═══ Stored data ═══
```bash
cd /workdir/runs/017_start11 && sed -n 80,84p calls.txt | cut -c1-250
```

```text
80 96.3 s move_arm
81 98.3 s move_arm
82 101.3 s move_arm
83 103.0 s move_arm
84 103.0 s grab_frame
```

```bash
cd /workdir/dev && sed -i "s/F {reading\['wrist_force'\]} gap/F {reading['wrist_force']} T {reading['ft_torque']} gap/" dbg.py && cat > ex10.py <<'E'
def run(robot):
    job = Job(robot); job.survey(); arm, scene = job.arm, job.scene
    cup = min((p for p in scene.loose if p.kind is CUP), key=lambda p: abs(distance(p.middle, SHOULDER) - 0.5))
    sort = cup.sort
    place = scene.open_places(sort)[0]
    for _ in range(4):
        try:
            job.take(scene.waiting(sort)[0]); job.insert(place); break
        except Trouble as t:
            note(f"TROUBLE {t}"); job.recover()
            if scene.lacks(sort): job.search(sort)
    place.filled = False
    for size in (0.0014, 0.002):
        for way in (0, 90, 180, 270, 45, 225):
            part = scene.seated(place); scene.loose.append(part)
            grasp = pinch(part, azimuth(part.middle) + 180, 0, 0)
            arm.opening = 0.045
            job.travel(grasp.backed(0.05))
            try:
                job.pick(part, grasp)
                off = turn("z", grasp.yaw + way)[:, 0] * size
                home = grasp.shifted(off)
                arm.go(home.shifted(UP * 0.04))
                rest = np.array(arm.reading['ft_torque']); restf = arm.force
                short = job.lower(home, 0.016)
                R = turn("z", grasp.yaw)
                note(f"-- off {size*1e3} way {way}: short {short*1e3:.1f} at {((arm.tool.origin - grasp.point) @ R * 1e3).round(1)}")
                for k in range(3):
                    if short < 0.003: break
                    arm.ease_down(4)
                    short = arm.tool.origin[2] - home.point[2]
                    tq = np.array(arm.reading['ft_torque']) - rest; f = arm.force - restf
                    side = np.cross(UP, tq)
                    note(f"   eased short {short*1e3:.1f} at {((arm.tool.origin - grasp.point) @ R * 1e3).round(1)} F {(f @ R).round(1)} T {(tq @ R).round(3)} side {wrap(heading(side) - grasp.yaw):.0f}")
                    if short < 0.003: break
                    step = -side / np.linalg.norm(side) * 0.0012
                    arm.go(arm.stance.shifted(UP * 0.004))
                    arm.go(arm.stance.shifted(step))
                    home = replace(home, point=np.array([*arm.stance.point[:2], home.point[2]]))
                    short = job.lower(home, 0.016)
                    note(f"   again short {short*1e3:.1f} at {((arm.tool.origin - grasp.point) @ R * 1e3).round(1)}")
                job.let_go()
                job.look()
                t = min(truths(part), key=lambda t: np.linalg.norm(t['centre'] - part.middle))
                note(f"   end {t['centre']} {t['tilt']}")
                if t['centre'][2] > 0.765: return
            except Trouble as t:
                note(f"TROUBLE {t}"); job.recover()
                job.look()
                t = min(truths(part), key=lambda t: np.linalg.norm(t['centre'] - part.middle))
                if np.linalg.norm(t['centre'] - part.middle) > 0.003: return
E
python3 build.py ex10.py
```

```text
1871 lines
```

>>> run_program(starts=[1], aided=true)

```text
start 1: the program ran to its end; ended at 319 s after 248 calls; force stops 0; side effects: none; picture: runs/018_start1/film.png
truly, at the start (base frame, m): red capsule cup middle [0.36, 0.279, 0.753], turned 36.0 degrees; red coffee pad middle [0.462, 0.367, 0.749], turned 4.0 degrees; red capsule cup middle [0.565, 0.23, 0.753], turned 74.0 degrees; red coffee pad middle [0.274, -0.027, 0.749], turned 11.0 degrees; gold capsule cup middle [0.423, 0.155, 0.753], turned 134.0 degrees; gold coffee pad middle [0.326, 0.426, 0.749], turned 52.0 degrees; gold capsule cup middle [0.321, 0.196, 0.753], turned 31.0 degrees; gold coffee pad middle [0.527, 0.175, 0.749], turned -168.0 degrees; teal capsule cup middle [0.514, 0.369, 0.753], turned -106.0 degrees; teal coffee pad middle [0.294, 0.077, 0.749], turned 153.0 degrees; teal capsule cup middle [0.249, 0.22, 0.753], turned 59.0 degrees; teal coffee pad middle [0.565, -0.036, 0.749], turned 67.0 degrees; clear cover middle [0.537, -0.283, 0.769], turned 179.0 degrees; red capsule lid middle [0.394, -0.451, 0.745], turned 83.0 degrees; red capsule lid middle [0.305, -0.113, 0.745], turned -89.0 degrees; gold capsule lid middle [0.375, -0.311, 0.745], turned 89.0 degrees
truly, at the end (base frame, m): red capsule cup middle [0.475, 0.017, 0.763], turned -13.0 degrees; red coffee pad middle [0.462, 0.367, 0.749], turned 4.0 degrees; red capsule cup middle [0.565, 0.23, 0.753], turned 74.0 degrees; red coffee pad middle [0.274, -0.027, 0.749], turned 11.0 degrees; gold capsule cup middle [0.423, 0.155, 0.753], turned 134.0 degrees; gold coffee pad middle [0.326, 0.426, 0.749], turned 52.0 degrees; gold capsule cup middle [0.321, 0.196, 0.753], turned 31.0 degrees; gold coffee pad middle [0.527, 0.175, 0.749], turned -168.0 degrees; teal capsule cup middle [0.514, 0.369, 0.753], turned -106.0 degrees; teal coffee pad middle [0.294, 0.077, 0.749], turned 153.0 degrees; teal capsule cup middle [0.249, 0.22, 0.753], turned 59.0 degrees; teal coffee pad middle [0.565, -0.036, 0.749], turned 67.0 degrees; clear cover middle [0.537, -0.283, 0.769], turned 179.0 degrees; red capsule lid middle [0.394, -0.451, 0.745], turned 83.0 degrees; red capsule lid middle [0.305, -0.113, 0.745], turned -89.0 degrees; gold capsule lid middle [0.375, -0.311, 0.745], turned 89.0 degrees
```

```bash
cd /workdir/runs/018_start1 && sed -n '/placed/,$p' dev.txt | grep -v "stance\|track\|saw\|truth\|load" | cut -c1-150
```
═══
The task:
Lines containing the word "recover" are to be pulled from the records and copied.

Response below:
            note(f"TROUBLE {t}"); job.recover()
                note(f"TROUBLE {t}"); job.recover()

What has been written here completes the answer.